While I couldn't find any official info for the reasons behind it, it's assumed that the erase speed is slow on low quality flash and hence the controller has to pool in order to erase pages in parallel, increasing speed when copying small files between computers on plug and unplug.

In my case it was about 500MB before before freezing on a 128GB flash drive.

It sort of depends, but in general flash cannot write a page without erasing it first. Sometimes you can set, but not un-set bits (can be a 0 or 1 depending, usually 0 is 'set') without erasing a page.

At the lowest level this means to update a page you have to first read it all back out, apply your modifications, then write back in a single operation. You must always write the full page size.

In high level contexts like SD cards or SSDs being driven by an operating system, all of this is handled transparently in the background. If you're using raw flash in an embedded context, you usually have to manage this yourself (or let a library do it for you).

Why there's not generalized discard/trim capabilities on USB/SD devices? It should be "easy" to agree some standard on that.
Even more strangely, proprietary SxS/XQD cards also don't support discard/trim, neither for devices nor from a PC. Only the more recent CFX cards support trim (most of them, but not with every reader, and formatting in a camera doesn't seem to issue them, perhaps to aid with data recovery in case of accidental formats).
Are CFExpress cards similar/comparable at all to SD cards?
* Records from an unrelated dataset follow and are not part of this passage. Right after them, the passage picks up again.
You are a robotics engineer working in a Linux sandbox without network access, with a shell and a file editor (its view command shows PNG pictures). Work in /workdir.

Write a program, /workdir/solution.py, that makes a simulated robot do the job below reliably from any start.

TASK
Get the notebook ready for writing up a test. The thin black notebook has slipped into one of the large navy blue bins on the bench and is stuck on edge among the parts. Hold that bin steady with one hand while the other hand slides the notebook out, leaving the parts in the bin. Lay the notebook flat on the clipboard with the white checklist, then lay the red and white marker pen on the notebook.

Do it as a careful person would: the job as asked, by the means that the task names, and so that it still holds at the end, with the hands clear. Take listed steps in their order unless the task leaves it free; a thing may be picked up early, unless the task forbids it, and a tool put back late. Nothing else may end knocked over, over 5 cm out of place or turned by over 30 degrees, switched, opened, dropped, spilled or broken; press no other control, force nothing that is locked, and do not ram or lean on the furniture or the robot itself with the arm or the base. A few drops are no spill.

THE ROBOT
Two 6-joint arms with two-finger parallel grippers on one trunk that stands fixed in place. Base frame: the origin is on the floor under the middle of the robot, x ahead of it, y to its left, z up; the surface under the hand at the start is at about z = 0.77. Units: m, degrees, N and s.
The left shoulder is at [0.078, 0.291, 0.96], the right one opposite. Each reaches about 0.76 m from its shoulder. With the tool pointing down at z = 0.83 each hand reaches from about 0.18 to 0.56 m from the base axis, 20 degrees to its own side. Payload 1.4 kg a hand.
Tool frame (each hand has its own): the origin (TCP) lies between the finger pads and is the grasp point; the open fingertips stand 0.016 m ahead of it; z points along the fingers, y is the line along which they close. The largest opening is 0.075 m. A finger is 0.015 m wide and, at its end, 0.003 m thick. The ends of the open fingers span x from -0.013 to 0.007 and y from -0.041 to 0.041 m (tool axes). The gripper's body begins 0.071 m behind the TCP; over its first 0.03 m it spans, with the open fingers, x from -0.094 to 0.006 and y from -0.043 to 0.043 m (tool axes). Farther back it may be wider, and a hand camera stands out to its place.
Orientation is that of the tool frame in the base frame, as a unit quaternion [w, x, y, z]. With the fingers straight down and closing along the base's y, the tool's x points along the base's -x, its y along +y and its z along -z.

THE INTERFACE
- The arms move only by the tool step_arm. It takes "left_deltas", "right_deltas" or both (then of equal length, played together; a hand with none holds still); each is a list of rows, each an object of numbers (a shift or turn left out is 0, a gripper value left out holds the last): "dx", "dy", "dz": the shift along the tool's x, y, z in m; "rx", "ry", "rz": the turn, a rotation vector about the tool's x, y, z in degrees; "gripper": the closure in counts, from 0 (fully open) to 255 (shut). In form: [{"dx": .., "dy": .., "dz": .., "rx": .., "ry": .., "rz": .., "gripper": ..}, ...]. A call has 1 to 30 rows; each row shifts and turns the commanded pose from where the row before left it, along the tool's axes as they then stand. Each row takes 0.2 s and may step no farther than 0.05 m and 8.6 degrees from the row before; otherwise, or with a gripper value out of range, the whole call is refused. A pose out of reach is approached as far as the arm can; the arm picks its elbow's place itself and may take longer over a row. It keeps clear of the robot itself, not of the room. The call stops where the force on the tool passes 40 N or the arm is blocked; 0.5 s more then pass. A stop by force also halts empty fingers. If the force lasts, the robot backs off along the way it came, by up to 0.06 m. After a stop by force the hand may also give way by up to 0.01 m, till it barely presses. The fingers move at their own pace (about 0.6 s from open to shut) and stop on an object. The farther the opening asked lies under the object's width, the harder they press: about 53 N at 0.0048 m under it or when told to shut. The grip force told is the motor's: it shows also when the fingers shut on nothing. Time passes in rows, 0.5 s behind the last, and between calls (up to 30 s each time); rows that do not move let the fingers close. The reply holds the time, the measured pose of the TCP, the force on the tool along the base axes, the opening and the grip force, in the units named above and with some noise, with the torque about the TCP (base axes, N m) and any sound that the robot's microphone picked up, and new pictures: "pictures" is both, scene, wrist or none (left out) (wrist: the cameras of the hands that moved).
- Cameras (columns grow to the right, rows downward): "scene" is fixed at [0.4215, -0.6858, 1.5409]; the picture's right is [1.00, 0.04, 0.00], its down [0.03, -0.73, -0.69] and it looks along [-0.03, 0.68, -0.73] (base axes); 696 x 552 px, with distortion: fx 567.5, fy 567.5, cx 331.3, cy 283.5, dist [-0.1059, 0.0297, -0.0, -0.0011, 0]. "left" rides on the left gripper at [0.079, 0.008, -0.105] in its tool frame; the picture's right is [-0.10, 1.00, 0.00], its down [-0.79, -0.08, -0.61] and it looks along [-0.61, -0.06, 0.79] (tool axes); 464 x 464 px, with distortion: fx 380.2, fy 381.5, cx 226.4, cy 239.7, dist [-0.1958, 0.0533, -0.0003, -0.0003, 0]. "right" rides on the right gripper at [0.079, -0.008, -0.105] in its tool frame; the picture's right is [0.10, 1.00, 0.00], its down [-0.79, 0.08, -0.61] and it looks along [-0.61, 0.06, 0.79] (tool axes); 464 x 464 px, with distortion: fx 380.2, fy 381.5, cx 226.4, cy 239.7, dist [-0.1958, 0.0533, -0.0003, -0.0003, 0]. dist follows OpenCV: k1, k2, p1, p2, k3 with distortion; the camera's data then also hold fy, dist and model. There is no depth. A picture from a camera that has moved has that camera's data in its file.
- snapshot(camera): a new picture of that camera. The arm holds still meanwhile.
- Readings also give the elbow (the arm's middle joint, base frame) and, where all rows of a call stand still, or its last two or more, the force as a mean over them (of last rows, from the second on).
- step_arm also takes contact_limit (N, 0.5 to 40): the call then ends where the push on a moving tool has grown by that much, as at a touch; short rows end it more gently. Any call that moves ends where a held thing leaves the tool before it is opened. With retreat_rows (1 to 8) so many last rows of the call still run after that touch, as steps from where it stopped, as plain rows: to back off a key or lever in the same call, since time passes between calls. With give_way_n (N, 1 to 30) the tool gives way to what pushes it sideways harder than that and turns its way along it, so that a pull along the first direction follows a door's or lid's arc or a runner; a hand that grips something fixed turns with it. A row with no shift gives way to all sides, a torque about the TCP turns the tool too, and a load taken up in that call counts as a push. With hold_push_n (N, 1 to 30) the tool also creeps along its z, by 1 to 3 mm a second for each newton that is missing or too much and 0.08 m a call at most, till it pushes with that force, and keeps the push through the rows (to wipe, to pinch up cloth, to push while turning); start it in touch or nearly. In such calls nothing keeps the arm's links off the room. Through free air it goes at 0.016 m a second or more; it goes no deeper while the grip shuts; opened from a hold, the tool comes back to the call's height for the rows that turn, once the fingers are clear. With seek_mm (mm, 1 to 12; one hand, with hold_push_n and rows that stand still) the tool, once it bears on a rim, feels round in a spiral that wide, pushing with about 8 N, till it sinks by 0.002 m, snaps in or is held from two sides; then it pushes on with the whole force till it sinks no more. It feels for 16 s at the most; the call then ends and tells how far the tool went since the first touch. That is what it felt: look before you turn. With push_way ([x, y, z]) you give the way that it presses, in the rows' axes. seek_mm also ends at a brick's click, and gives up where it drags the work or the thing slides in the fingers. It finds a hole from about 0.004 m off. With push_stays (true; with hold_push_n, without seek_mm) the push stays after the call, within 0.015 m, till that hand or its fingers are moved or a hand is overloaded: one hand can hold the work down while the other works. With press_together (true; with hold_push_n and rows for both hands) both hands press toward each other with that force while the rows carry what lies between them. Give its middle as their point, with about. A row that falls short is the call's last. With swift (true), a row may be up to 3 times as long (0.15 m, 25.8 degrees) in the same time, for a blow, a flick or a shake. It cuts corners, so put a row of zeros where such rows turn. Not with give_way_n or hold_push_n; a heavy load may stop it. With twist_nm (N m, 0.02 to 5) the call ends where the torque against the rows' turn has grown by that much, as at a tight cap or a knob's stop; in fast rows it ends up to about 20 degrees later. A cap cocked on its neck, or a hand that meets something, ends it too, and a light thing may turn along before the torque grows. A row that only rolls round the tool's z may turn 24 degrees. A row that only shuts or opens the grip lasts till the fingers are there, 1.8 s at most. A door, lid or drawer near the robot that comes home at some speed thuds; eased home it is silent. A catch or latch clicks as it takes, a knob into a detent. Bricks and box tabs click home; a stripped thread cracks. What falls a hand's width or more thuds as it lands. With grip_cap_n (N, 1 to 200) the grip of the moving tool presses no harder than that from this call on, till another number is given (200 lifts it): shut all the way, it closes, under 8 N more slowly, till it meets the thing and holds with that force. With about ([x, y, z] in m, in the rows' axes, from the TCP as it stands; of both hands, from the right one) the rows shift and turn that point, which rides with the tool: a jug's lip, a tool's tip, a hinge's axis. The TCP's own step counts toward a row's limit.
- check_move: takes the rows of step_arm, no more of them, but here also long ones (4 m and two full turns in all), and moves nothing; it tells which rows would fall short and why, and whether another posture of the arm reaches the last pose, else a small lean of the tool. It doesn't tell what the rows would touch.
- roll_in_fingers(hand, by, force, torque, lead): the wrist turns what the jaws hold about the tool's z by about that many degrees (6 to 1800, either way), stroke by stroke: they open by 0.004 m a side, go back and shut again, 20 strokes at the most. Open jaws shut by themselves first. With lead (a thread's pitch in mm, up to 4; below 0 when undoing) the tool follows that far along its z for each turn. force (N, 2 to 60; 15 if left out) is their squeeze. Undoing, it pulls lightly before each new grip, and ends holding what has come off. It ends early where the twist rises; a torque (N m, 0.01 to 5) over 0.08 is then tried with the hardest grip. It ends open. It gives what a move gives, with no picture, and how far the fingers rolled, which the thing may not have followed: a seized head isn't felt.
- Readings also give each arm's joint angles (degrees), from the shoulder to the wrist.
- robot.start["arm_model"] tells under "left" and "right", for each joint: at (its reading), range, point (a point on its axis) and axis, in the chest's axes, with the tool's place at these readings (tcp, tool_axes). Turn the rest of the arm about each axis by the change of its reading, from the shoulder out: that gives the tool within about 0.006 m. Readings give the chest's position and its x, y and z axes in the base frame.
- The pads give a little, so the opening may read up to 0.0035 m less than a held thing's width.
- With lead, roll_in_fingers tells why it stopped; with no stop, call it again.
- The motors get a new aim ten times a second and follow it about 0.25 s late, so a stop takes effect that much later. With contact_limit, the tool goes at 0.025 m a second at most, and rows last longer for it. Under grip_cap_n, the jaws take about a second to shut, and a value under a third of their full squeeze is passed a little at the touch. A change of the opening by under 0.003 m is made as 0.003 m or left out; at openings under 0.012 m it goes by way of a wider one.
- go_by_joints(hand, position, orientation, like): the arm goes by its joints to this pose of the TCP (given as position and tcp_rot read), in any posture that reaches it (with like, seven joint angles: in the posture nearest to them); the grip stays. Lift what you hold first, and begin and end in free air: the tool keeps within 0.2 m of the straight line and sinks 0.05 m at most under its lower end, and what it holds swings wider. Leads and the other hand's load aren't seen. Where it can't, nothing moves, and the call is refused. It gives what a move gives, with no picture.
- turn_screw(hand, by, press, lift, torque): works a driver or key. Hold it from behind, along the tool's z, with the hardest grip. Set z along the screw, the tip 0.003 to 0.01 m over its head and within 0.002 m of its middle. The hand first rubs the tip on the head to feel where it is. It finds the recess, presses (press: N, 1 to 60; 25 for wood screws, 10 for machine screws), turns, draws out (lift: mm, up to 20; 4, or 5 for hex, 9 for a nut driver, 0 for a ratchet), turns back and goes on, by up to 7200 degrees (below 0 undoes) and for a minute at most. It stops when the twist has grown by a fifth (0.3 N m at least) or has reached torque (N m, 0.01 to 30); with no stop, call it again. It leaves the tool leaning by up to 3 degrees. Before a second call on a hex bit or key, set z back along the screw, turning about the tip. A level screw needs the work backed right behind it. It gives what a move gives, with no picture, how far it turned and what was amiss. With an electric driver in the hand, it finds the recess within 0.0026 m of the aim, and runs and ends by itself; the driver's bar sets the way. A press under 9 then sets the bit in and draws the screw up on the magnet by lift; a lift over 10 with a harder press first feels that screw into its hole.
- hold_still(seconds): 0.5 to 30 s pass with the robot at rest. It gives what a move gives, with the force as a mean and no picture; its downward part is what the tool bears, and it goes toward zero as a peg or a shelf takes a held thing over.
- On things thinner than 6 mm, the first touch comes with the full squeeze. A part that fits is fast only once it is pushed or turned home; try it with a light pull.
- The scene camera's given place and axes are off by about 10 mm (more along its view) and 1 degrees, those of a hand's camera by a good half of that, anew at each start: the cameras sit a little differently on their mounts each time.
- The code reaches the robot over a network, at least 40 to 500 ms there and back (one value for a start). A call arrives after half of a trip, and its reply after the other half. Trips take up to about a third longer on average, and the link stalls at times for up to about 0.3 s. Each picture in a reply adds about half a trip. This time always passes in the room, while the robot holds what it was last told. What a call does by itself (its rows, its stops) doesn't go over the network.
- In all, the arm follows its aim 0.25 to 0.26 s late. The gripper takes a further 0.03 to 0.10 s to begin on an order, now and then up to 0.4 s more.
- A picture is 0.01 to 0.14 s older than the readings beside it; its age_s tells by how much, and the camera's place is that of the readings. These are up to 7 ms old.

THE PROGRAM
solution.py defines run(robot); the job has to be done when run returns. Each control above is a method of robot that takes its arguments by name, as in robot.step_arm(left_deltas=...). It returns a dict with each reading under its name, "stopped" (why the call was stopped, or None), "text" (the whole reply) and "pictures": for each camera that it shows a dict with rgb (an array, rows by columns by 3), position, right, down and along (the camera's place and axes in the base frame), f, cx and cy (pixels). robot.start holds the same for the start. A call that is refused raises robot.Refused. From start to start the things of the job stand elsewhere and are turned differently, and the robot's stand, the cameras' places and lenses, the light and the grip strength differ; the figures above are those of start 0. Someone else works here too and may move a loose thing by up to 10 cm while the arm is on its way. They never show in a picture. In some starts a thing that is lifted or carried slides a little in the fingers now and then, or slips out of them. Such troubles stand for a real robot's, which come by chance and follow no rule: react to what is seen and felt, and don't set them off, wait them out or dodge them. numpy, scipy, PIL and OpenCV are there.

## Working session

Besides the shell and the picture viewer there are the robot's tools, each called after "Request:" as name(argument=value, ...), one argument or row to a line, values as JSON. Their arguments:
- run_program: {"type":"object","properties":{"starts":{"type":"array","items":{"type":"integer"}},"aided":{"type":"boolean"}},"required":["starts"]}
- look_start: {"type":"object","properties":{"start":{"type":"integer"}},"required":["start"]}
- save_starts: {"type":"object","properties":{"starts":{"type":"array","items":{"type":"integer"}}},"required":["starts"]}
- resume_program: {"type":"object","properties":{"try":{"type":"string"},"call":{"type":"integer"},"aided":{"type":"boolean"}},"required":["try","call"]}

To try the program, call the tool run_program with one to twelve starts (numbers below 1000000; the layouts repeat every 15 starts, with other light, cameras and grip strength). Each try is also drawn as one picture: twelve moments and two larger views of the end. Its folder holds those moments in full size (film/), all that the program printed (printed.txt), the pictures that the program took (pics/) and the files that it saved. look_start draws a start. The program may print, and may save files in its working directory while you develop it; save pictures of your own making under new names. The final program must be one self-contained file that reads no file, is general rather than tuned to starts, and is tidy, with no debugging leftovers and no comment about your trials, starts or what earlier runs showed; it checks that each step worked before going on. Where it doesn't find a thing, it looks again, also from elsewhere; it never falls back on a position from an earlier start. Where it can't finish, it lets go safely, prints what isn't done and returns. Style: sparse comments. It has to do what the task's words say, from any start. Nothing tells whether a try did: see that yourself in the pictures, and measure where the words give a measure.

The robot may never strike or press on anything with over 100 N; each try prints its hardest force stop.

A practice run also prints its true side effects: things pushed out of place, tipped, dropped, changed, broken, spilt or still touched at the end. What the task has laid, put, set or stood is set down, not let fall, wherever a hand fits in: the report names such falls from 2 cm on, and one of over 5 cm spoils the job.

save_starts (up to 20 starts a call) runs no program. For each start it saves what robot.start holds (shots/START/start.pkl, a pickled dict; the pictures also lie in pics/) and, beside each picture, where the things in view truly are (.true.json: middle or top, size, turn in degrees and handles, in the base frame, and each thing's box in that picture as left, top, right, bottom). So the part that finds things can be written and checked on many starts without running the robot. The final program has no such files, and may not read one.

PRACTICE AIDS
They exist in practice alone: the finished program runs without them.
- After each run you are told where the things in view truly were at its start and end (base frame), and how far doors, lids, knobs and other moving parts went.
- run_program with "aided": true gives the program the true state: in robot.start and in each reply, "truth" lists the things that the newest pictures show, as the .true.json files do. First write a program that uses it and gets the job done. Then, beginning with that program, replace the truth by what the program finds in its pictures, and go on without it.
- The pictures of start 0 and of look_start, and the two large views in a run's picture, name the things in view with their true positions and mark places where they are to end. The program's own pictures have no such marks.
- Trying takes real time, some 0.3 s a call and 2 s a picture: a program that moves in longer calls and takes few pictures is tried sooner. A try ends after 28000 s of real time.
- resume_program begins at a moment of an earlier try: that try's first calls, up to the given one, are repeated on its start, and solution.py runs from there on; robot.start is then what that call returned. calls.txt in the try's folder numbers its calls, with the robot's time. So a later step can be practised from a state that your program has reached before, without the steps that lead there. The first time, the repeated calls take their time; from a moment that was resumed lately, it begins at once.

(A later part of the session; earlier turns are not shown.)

Afaik CFExpress uses nvme, which will provide more features.

Also, interesting thing one can do if you have a need for a CFExpress card (like a camera) and want to save some money. You can buy an adapter online such as the linked one, and then buy an m2.2230 ssd and put it in there. That’s how I made myself a cheaper 1TB CFExpress B card for my camera, and it’s doing just fine, even with 8k30fps at ~3.5Gb/s.

https://www.bhphotovideo.com/c/product/1685487-REG/monster_a...

Does anyone have access to the full specs of some SD cards? To get access to the full specifications it seems like you're forced to join the SD Association: 2500$ p/year
I heard Anna's Archive might have SD Specifications.
What is the point of charging for it, especially such an outrageous amount?
The SD Association is a non-profit organization, but that doesn't mean that they don't have expenses to pay and mouths to feed.

It's $6.84 per day for a membership.

If that's an outrageous amount to you, then: Please remember that you are absolutely free to direct your rage into creating your own competing portable flash storage systems, and to license them in any way that you wish.

You may even include a free pony, if you choose. It's your world.